The New Canaan Society for the Arts (NCSA), a member-supported, non-profit cultural organization, was founded by a group of artists and art-lovers in 1895. Much as it is today, the organization’s goal was to encourage creative expression, celebrate artistic achievement, and enrich the community as a whole. The Society vanished for approximately 80 years until 1977, when a group of New Canaan residents banded together to re-establish the NCSA and create the Carriage Barn Arts Center for the public.

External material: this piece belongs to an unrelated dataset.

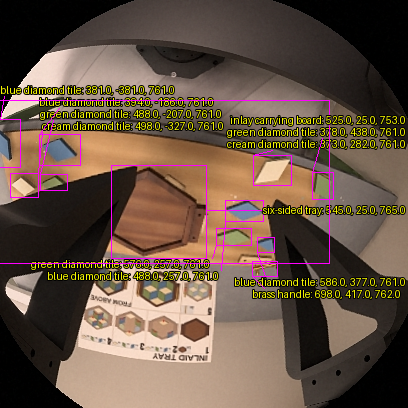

Dedicated volunteers restored a charming 100-year old building on the grounds of the former Waveny Estate — and re-opened its doors to once again offer unique cultural experiences in an exceptional gallery space to the New Canaan community and beyond. Twenty years later, the Society was approached by the New Canaan Sculpture Group, a collaborative of Fairfield County artists, who offered to poor a cement floor in the basement and rent the space as an art studio where they have since convened weekly to study under a master sculptor and tend to their varying practices in a range of media.

Today the Carriage Barn Arts Center’s “Betty Barker Gallery” is home to eight premier art exhibitions annually, including four major juried events, as well as curated exhibitions featuring both members and invited artists. In 2011, the Barn launched an initiative designed to showcase the work of talented high school students annually — and every spring, the Barn sponsors “Art in the Windows,” which places art in retail shops in New Canaan for the enjoyment of pedestrians and shoppers. The Carriage Barn Arts Center is open September through June, Wednesday – Saturday, from 10 am – 3 pm and Sundays from 1 – 5 pm. Entrance to the gallery is free with a suggested donation. All exhibitions are open to the public.

Your support makes it possible. Learn more about becoming a member and help the Carriage Barn continue to be a community treasure.

For a more in depth history, read “The Carriage Barn and New Canaan Society for the Arts” written by 2015 New Canaan High School Intern Charlotte Engel. To view an interview with Deborah Haines, former Board President from 2012 by Channel 79, click here.


The Betty Barker Gallery

“A gem of a gallery, well-lit, spacious, and a wonderful space for showcasing art.”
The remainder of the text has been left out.